Without intervention, acetylcholine (ACh) in the peripheral nervous system activates skeletal muscles. Acetylcholine is produced in the body of the neuron by choline acetyltransferase and transported down the axon to the synaptic gap. Tubocurarine chloride acts as an antagonist for the nicotinic acetylcholine receptor (nAChr), meaning it blocks the receptor site from ACh. This may be due to the quaternary amino structural motif found on both molecules.

=== Clinical pharmacology ===
Unna et al. reported the effects of tubocurarine on humans:

Forty-five seconds after the beginning of the injection, heaviness of the eyelids and transitory diplopia were perceived. At the completion of the injection, diplopia became fixed, but could be noticed only when the subject's eyelids were raised by the operator. As curarization proceeded, it seemed to the subject as if the facial muscles, those of the tongue, pharynx, and lower jaw, the muscles of the neck and back, and the muscles of the extremities became relaxed in about that order. Accompanying the paralysis of the pharynx and the jaw muscles, inability of the subject to swallow was noted ... Shortly after the injection was completed the subjects experienced a sensation of increased difficulty in breathing, as if an extra effort was necessary to maintain an adequate respiratory exchange. This sensation was present even though there was no objective evidence of impaired oxygenation or of carbon dioxide retention. It reached its maximum about five minutes after the injection, coinciding with the maximum depression of the vital capacity. In the majority of the experiments the respiratory rate was increased by about 50–100 per cent the first minutes after the injection of any one of the drugs while the tidal volume decreased.

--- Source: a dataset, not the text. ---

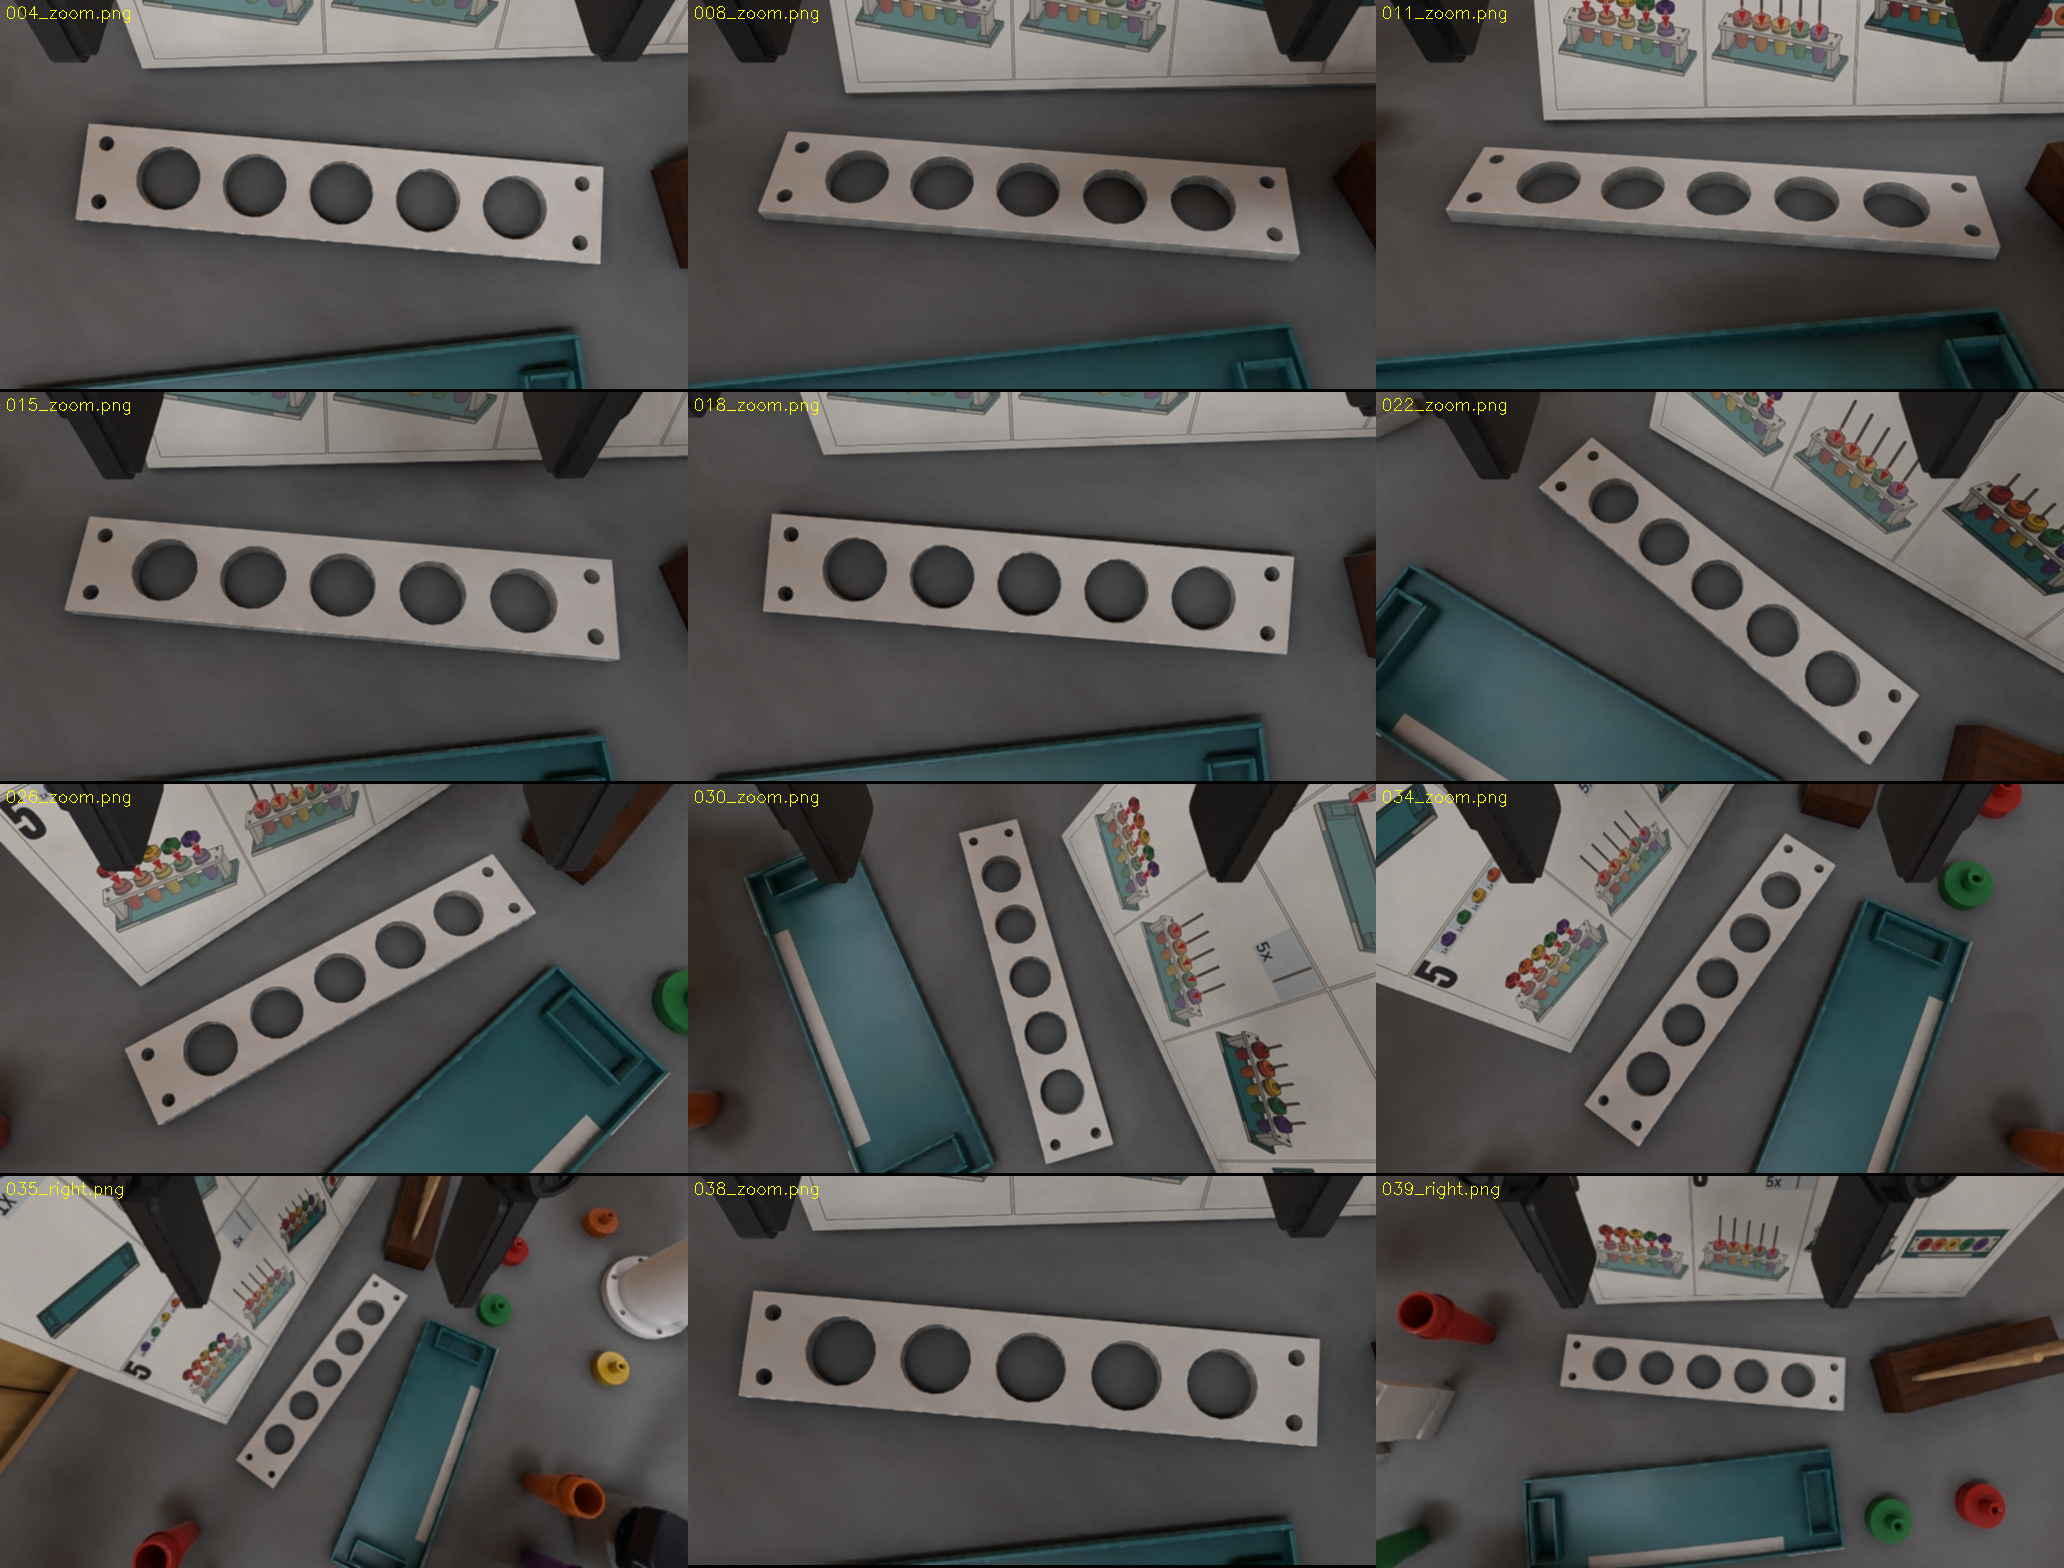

Tubocurarine has a time of onset of around 5 minutes which is relatively slow among neuromuscular-blocking drugs, and has a duration of action of 60 to 120 minutes. It also causes histamine release, now a recognized hallmark of the tetrahydroisoquinolinium class of neuromuscular blocking agents. Histamine release is associated with bronchospasms, hypotension, and salivary secretions, making it dangerous for asthmatics, children, and those who are pregnant or lactating. However, the main disadvantage in the use of tubocurarine is its significant ganglion-blocking effect, that manifests as hypotension, in many patients; this constitutes a relative contraindication to its use in patients with myocardial ischaemia.

Because of the shortcomings of tubocurare, much research effort was undertaken soon after its clinical introduction to find a suitable replacement. The efforts unleashed a multitude of compounds borne from structure-activity relations developed from the tubocurare molecule. Some key compounds that have seen clinical use are identified in the muscle relaxants template box below. Of the many tried as replacements, only a few enjoyed as much popularity as tubocurarine: pancuronium, vecuronium, rocuronium, atracurium, and cisatracurium. Succinylcholine is a widely used muscle relaxant drug which acts by activating, instead of blocking, the ACh receptor.

The potassium channel blocker tetraethylammonium (TEA) has been shown to reverse the effects of tubocurarine. It is thought to do so by increasing ACh release, which counteracts the antagonistic effects of tubocurarine on the ACh receptor.

=== Use as spider bite treatment ===
Spiders of the genus Latrodectus have α-latrotoxin in their venom. The most well known spider in this genus is the black widow spider. α-latrotoxin causes the release of neurotransmitters into the synaptic gap, including acetylcholine. Bites are usually not fatal, but do cause a significant amount of pain in addition to muscle spasms. The venom is the most damaging to nerve endings, but the introduction of d-tubocurarine chloride blocks the nAChr, alleviating pain and muscle spasms while an antivenom can be administered.

== Toxicology ==
An individual administered tubocurarine chloride will be unable to move any voluntary muscles, including the diaphragm. A large enough dose will therefore result in death from respiratory failure unless artificial ventilation is initiated. The LD_{50} for mice and rabbits are 0.13 mg/kg and 0.146 mg/kg intravenously, respectively. It releases histamine and causes hypotension.